Я соврал во второй раз:
– Через пару дней.
– И потом в Омиду?
– Да.
– Если попадешь туда раньше меня, передай привет Иоане, свояченице твоей, и всей семье. Скажи, что видел меня, что скоро я и сам домой прибуду. Уже здоровый.
– Конечно, дядя Драгомир.
И я распрощался с двоюродным братом. Знал, что уже никогда его не увижу. Больше двух-трех дней ему не протянуть.
Со стороны таможни к сараю шли люди с носилками – забрать больных в городской госпиталь.
– Эй, Дарие…
– Иду, иду, дядюшка Опришор!..
Мы горстями выкачали со дна лодки воду, набежавшую во время дождя. Потом все трое забрались внутрь, отвязали и поплыли дальше вниз по течению.
Воздух после дождя был напоен свежестью, ярко серебрилась на солнце вода.
Мы молчали, было грустно. Исхудалые лица, высохшие, прикрытые полуистлевшими лохмотьями тела тридцати двух больных пленных солдат, что остались под навесом, не давали нам покоя; мы чувствовали на себе их тусклый, почти угасший взгляд.

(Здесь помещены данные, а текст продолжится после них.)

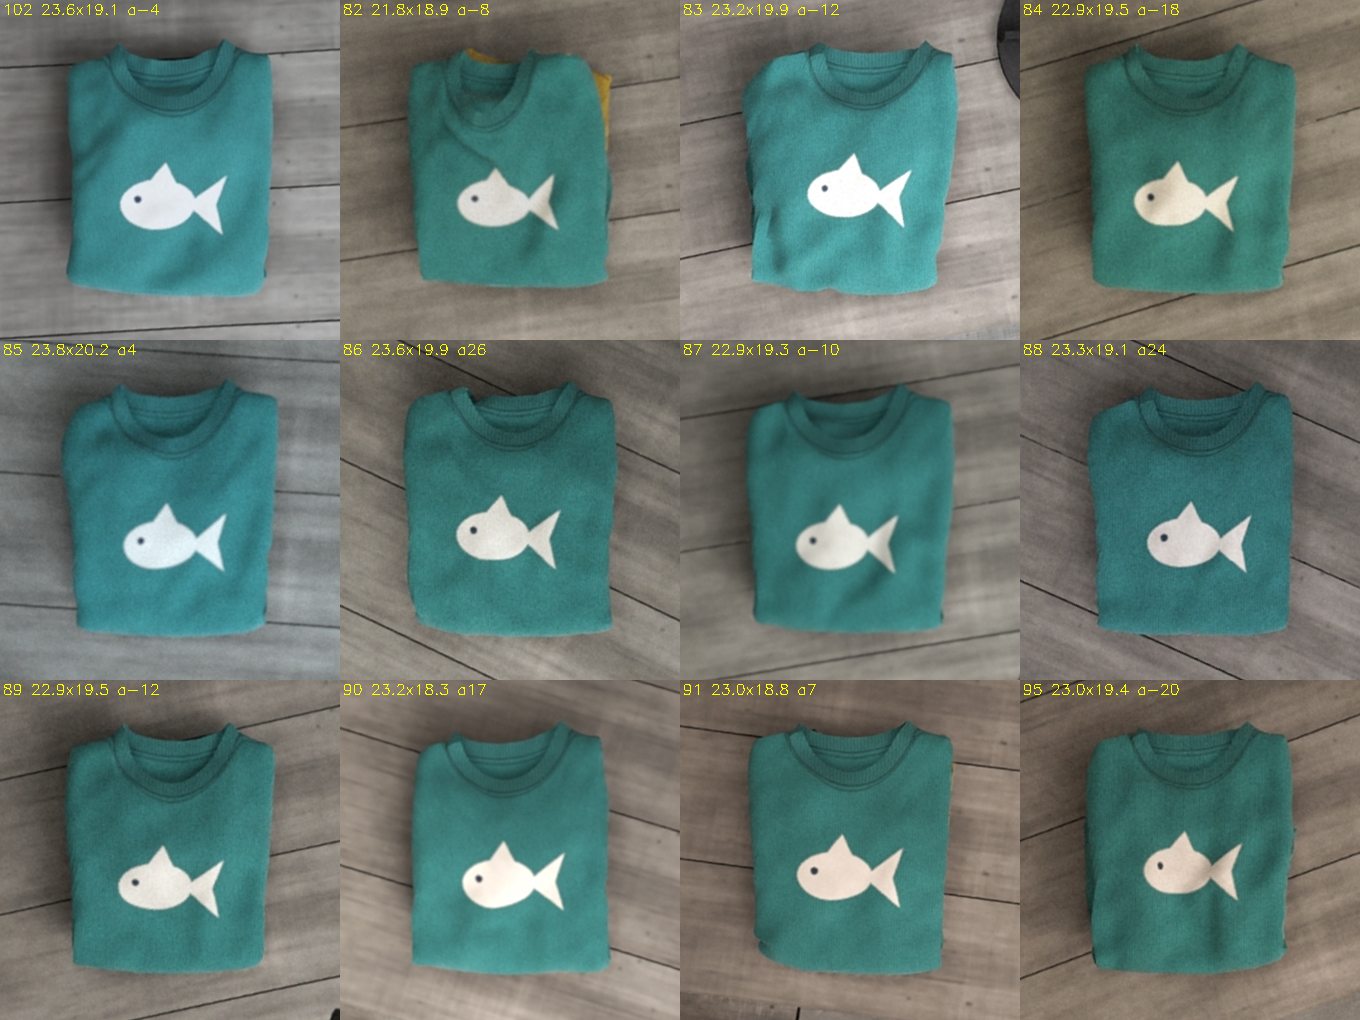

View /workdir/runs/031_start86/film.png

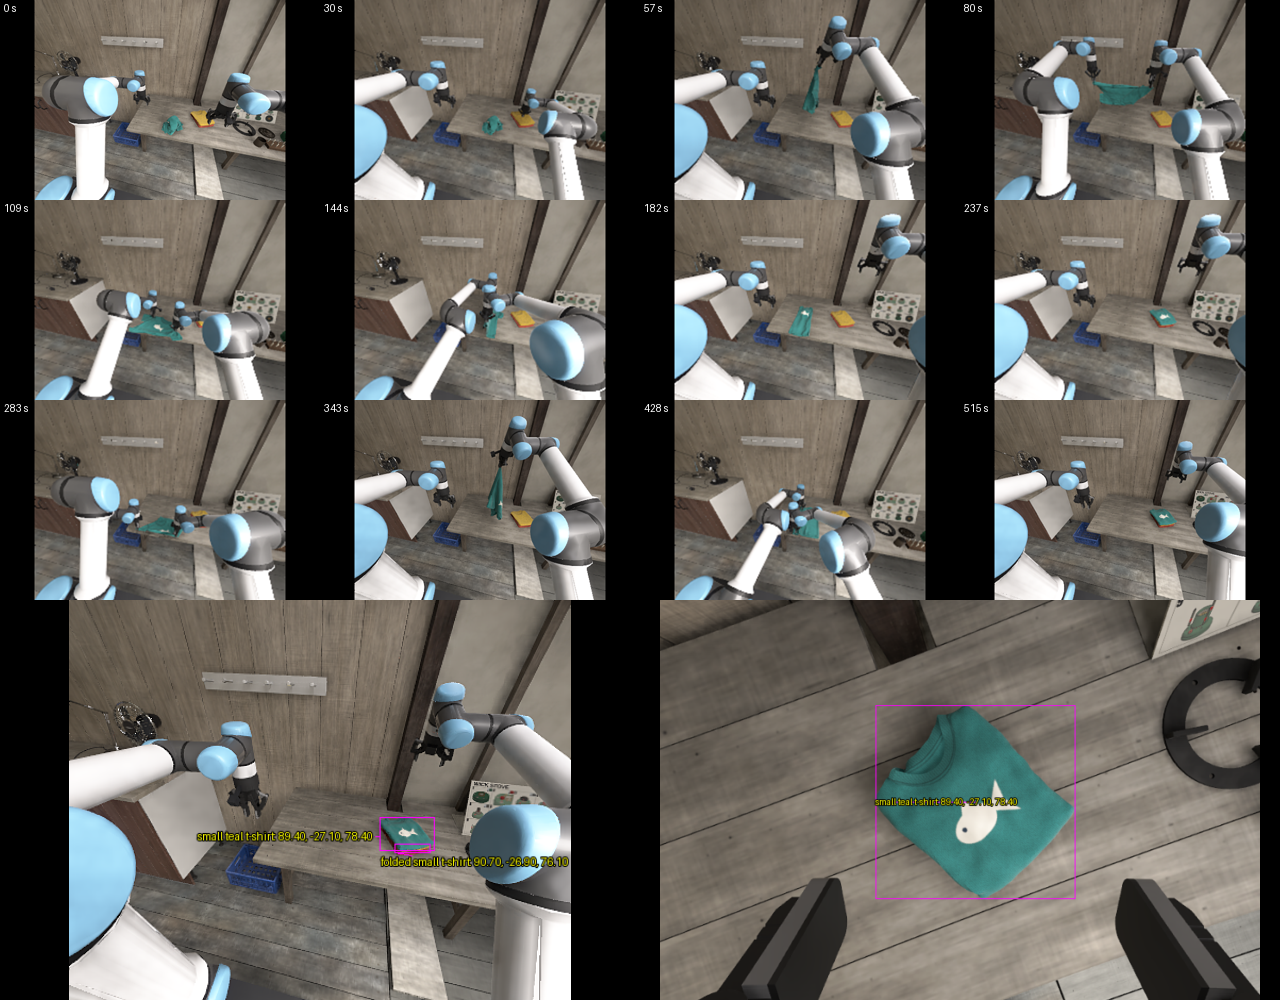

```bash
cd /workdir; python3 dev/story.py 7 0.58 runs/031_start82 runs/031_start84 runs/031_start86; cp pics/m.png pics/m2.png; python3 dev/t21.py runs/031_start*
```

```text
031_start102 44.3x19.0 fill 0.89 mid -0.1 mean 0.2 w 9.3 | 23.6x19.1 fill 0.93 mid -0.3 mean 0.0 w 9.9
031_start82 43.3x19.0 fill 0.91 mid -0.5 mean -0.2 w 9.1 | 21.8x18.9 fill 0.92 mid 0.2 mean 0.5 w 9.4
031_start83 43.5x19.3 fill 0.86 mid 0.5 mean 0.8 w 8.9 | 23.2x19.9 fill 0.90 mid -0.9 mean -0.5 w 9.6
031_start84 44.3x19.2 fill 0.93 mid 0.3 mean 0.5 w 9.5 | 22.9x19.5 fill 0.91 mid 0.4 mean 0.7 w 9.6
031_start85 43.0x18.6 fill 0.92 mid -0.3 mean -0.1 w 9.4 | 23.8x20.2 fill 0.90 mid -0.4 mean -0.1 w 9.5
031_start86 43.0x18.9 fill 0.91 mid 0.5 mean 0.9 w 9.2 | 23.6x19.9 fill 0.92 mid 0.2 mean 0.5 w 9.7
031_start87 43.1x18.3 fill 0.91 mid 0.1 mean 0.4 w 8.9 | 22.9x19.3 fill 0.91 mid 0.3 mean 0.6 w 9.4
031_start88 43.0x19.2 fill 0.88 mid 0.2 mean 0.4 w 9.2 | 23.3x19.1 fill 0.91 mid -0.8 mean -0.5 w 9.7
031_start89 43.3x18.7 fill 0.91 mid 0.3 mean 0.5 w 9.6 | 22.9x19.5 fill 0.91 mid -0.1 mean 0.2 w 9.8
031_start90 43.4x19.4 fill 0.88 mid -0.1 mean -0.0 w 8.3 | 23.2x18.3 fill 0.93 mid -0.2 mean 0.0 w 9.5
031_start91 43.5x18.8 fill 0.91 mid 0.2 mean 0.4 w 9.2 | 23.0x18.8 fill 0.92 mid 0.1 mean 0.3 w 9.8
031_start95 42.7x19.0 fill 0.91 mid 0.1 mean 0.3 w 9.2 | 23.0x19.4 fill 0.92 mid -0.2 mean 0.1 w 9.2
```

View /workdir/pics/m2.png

Давно, когда мне хотелось как можно больше узнать о земле и ее обитателях, я прочел множество книжек, где говорилось про солнце и луну, про планеты и бесконечные миры раскаленных звезд, блуждающих в беспредельном пространстве. Один ученый – он так и состарился, глядя в небо, – утверждал, будто жизнь есть только на Земле, дескать, только на этой планете, слегка приплюснутой у полюсов, живут люди. Ученый старец, каждую ночь погружавшийся взглядом в красоты неба, в порыве восторга заявил, что Земля и Луна, Солнце и звезды – все, что доступно или пока не доступно нашему зрению, сотворено невероятно могущественной силой на благо человека, чтобы он жил, радовался и был счастлив. Тот ученый утверждал вдобавок, что Земля есть цветущий сад Вселенной и в этом чудесном саду человек – самый прекрасный цветок. Люди – это цветы земли, заключал он. Чья-то рука – я так и не узнал чья, хотя книгу я взял с полки моего двоюродного брата Янку Брэтеску, художника и кузнеца, погибшего на фронте в первые дни войны, – оставила на полях карандашную пометку: «Люди могли бы сделаться цветами земли. И когда-нибудь обязательно станут ими. Но когда…» Я уже успел забыть об этой пометке. А тут она снова припомнилась мне.